Ex-entraîneur en sport-études au Lycée Raymond Naves de Toulouse, d'où sortiront plusieurs nageurs sélectionnés en équipe de France, Bruno Giroux, 54 ans, entraîne et nage désormais au sein de la section Maîtres du club Transnage Caraïbes en Martinique. Il trempe aussi régulièrement sa plume dans le bain de la natation, mais pas seulement.
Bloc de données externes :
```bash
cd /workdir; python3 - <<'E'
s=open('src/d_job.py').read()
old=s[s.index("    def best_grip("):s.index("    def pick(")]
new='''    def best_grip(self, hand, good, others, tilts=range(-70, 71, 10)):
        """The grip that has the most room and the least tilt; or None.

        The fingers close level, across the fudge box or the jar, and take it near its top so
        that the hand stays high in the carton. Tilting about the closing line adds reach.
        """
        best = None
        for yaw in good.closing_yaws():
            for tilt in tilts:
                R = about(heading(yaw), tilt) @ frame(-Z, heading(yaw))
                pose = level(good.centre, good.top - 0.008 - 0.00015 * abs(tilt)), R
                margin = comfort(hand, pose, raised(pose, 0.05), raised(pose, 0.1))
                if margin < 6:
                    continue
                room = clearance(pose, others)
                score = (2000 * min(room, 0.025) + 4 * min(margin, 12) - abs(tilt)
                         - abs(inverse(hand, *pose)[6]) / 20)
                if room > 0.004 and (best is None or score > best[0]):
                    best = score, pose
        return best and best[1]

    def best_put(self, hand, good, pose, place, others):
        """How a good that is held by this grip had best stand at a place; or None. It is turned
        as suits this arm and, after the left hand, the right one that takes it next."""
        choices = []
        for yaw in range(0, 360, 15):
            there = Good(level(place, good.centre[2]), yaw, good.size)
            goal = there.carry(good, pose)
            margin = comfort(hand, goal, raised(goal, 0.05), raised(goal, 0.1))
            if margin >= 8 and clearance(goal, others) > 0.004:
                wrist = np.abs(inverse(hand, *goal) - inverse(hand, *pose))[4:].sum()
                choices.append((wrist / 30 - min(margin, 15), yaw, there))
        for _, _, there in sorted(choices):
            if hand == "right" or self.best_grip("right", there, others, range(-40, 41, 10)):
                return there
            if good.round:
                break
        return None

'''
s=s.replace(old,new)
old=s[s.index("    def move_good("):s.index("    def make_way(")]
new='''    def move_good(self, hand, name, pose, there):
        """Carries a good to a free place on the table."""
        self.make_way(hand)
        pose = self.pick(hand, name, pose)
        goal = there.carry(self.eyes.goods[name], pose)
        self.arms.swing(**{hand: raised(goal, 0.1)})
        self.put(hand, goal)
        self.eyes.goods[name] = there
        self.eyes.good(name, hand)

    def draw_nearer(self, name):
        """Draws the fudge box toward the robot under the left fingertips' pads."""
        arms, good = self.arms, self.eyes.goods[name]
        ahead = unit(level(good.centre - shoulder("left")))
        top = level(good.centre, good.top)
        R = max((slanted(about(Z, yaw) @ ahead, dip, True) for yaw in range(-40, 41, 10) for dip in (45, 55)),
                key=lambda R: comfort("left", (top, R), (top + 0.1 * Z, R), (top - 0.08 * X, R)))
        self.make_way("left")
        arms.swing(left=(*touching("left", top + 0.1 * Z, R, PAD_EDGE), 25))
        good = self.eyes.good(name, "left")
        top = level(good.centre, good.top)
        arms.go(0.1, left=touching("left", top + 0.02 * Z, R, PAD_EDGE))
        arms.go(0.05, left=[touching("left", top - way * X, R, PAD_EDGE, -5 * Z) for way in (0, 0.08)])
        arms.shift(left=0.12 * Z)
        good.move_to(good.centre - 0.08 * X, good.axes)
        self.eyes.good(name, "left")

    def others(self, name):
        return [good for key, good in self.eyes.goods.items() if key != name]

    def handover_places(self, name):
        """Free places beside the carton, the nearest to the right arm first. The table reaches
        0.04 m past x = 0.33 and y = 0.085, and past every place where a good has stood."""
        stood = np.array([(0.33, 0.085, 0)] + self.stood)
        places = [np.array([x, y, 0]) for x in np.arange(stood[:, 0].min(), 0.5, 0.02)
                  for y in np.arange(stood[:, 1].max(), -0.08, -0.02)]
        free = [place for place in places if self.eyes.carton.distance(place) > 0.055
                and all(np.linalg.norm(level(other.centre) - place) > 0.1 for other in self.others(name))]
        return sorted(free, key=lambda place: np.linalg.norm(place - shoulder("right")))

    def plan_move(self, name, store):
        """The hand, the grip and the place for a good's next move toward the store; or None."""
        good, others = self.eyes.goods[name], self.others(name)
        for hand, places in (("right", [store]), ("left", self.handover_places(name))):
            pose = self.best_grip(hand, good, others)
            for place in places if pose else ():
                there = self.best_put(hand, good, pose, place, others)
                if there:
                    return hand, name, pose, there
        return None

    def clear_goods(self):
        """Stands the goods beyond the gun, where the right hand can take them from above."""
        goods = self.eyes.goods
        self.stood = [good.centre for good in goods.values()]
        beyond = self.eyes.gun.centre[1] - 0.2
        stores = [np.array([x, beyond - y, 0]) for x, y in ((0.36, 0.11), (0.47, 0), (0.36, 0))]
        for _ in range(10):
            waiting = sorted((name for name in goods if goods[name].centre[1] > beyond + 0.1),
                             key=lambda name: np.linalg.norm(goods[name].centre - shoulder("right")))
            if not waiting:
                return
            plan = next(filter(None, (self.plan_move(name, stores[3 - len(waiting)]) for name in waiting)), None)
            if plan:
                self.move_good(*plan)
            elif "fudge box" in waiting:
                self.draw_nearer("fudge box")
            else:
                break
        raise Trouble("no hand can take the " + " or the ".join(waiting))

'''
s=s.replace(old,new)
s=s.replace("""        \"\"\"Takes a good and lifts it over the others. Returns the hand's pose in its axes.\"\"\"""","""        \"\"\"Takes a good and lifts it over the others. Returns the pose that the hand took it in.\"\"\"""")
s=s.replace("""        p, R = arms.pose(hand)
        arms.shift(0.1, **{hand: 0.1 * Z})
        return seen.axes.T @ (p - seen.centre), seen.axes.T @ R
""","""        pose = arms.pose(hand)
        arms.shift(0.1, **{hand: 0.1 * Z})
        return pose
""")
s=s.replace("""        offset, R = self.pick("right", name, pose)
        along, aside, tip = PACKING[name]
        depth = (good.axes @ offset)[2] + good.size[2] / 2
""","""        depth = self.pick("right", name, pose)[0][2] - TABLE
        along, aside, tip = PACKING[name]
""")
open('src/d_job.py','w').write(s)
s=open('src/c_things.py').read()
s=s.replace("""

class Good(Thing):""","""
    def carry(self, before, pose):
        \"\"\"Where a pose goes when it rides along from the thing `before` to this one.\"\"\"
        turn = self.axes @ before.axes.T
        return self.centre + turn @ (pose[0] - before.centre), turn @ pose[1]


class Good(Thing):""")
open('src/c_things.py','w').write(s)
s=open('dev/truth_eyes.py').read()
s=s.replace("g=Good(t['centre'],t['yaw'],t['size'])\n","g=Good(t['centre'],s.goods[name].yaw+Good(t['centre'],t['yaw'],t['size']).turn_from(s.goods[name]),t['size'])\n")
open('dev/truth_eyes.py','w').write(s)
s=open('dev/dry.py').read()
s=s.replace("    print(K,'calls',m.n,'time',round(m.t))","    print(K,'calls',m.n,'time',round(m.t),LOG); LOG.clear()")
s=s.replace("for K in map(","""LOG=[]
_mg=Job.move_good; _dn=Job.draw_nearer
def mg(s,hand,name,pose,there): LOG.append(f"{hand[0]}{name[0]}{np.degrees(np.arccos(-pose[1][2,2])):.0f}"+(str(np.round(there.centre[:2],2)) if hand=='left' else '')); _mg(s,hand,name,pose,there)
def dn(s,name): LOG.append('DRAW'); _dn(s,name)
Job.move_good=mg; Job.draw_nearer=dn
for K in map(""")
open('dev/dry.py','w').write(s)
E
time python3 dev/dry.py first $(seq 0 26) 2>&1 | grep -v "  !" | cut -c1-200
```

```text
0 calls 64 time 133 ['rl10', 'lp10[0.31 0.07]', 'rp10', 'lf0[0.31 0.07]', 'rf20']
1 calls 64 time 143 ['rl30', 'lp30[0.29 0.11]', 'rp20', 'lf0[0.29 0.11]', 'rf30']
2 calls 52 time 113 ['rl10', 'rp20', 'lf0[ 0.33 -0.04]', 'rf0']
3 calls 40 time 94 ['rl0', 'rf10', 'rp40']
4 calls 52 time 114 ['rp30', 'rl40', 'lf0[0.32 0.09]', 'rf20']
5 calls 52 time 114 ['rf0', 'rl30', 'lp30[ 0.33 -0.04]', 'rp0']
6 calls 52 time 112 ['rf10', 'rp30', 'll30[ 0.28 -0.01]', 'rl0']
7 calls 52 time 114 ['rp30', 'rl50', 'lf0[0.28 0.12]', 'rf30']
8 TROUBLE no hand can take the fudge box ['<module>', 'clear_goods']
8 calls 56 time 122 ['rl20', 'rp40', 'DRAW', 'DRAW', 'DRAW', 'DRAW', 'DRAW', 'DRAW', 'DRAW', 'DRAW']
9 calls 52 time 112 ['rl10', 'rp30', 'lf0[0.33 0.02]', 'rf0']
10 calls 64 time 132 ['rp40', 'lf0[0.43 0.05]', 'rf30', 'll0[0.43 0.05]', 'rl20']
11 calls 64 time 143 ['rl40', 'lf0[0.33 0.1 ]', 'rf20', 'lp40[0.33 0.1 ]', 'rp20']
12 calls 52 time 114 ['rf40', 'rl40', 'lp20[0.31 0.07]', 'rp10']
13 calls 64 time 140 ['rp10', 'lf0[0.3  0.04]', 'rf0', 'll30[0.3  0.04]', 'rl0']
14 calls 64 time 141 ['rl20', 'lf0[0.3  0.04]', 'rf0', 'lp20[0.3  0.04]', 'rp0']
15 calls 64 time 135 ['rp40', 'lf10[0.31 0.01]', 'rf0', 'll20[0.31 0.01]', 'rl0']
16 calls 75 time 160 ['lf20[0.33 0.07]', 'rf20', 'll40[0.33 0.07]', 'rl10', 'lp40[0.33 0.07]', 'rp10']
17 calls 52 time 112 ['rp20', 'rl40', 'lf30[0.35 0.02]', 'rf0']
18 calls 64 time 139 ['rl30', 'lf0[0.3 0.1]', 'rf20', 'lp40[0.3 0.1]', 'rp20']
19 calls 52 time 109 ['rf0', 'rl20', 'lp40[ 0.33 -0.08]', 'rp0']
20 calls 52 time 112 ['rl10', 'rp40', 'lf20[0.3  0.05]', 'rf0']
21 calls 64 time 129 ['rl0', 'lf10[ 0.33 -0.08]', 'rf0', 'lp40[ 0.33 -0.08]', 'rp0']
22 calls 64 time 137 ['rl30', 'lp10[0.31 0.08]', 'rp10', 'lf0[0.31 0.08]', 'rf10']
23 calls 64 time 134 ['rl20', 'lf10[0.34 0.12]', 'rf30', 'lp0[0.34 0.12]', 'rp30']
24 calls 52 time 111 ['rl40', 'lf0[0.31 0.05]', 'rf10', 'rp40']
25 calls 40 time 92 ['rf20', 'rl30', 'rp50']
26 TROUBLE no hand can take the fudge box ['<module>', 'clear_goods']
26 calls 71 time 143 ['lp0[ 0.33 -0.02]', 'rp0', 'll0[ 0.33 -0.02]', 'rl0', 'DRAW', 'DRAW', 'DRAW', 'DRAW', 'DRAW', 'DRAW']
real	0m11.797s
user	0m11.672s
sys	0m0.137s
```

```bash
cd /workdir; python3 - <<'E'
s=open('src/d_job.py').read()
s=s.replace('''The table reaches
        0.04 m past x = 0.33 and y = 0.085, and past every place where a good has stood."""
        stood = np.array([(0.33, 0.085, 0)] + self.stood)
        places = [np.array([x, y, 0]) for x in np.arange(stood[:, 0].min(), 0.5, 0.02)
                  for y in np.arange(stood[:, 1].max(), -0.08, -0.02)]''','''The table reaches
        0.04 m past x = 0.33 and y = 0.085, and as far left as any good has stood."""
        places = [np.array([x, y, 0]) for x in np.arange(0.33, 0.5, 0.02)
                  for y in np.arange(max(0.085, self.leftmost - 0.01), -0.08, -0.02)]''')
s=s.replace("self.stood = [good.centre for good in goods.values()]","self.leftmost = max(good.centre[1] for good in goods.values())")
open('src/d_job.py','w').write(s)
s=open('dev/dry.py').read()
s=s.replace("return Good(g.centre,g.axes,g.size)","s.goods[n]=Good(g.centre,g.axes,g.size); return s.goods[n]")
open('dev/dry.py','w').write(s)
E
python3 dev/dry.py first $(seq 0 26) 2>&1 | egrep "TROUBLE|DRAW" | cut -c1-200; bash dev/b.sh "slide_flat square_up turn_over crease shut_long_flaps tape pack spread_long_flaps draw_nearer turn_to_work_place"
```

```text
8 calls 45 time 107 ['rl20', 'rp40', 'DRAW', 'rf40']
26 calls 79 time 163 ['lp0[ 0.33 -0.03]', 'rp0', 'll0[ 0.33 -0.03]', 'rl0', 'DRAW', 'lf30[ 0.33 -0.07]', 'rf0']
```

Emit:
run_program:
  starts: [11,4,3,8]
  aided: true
Dans son dernier roman Chlore (Talent Éditions, 18 euros), il livre un récit très poétique, mais aussi très réaliste autour de l’histoire d’un père et d’un fils secoués par un drame familial où la natation et ses champions jouent le rôle de « bouée de secours. » Deux-cent-vingt-deux pages enlevées où ressurgissent les ombres d’Alfred Nakache, Alex Jany et Jean Boiteux, mais aussi celle plus méconnue de Charles Devendeville, champion olympique du 60 mètres sous l’eau lors des Jeux de Paris en 1900.
Chlore, votre dernier roman, c’est au départ l’ambition d’un relais bien accordé entre littérature et natation ?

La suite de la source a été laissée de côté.